In one preferred embodiment, each vector element is 16-bits and there are 16 elements in each vector. The control bit fields of control vector register is defined as follows: Bits 4-0: Select source element from S2∥S-1 elements concatenated; Bits 9-5: Select source element from S1∥S-2 elements concatenated; Bit 10: 1→Negate sign of mapped source #2; 0→No change. Bit 11: 1→Negate sign of accumulator input; 0→No change. Bit 12: Shift Down mapped Source_1 before operation by one bit. Bit 13: Shift Down mapped Source_2 before operation by one bit. Bit 14: Select Source_2 as zero. Bit 15: Mask bit, when set to a value of one, it disables writing output for that element.

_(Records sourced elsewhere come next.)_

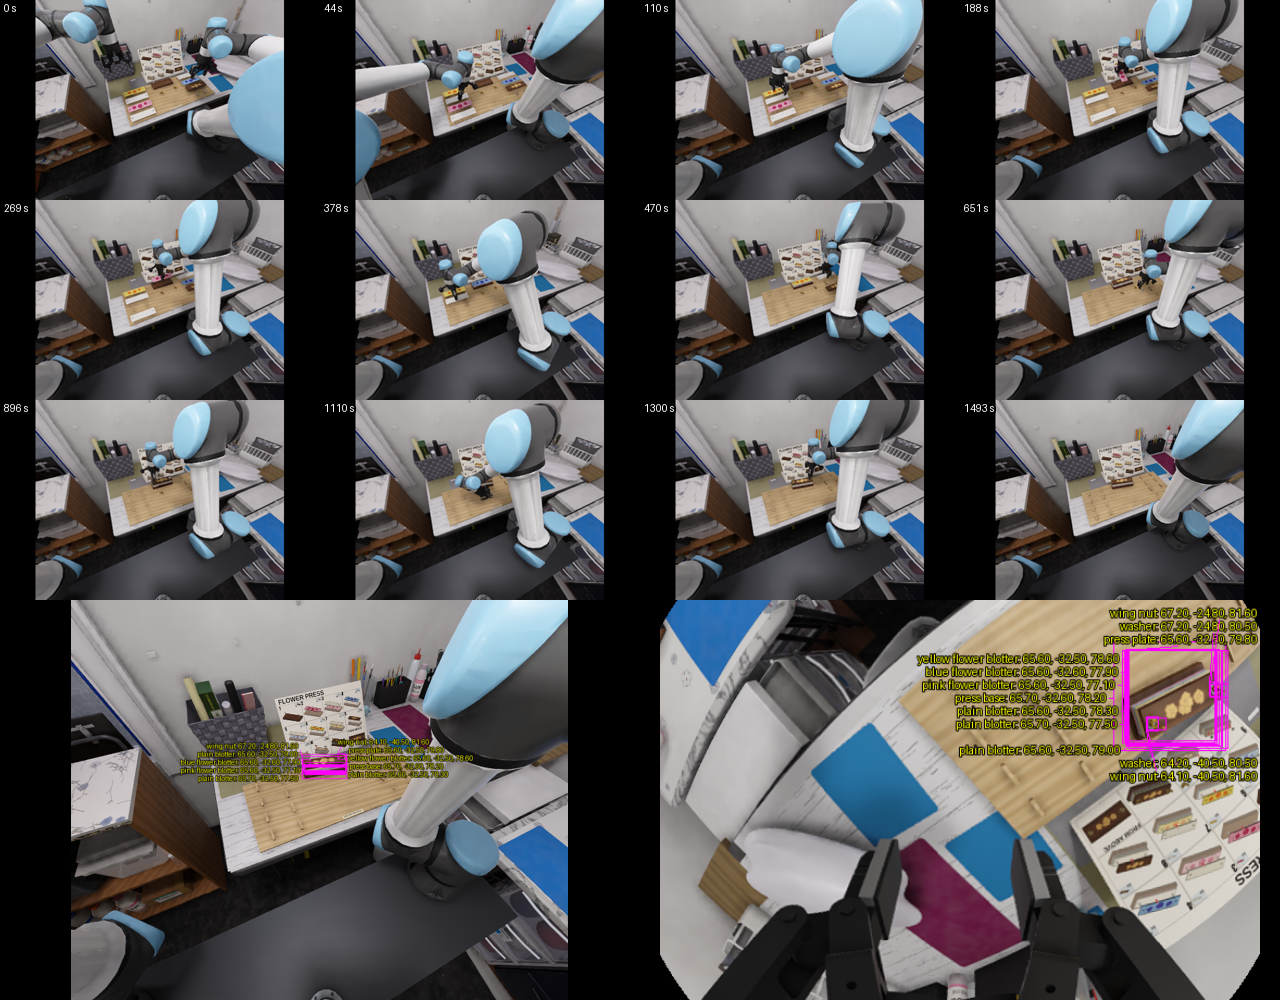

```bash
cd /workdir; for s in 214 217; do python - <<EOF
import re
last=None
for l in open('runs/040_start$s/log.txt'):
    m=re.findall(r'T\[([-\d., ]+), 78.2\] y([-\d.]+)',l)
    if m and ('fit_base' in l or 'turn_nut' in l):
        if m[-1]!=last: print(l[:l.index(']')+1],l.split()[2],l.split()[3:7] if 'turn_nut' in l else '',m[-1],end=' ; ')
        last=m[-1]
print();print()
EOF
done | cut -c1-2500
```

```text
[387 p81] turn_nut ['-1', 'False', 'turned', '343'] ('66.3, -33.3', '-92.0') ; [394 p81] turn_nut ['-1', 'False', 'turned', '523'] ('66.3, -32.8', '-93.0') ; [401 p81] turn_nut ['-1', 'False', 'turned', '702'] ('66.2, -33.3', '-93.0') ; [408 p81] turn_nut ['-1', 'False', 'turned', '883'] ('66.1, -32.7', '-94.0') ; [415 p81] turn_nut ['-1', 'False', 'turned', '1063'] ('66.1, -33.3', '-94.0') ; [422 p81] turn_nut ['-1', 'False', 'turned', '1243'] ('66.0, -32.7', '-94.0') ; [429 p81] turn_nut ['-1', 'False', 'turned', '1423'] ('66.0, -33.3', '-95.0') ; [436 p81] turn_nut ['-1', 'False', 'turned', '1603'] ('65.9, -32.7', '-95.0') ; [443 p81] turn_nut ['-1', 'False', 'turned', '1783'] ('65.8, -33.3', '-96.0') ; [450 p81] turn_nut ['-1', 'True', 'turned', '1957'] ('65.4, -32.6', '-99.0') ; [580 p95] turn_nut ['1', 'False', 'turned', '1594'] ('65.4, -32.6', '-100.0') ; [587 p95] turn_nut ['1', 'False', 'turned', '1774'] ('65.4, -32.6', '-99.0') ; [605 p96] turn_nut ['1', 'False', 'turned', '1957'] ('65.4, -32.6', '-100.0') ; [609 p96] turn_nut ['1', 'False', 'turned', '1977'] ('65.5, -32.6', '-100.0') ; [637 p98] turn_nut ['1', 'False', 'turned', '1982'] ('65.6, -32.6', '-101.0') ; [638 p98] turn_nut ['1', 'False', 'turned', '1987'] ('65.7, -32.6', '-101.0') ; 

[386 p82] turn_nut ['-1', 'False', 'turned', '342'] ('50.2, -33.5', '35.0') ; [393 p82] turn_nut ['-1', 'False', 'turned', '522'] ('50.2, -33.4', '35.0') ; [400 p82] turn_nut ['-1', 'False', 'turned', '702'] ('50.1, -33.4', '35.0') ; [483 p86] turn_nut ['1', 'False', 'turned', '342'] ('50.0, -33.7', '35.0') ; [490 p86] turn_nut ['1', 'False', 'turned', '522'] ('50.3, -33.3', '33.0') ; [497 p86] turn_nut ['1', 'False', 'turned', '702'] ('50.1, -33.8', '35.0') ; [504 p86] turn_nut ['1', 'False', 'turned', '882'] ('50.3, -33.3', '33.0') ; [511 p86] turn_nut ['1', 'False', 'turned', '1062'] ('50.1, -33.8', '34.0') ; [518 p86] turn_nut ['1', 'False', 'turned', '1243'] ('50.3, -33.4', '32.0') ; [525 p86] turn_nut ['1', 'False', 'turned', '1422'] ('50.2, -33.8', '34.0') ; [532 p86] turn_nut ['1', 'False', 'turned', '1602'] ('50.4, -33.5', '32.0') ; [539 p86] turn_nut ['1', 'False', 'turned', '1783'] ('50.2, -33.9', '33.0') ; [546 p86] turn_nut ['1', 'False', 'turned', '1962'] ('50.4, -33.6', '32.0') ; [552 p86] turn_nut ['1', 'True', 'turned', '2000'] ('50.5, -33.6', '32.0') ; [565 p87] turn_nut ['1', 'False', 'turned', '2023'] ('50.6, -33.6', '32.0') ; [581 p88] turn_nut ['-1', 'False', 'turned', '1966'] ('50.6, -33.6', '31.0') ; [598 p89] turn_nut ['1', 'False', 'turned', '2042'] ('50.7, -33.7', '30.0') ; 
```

Bits 4-0 Element Selection  0 VRs-1[0]  1 VRs-1[1]  2 VRs-1[2]  3 VRs-1[3]  4 VRs-1[4] . . . . . . 15 VRs-1[15] 16 VRs-2[0] 17 VRs-2[1] 18 VRs-2[2] 19 VRs-2[3] . . . . . . 31 VRs-2[15]

Bits 9-5 Element Selection  0 VRs-2[0]  1 VRs-2[1]  2 VRs-2[2]  3 VRs-2[3]  4 VRs-2[4] . . . . . . 15 VRs-2[15] 16 VRs-1[0] 17 VRs-1[1] 18 VRs-1[2] 19 VRs-1[3] . . . . . . 31 VRs-1[15]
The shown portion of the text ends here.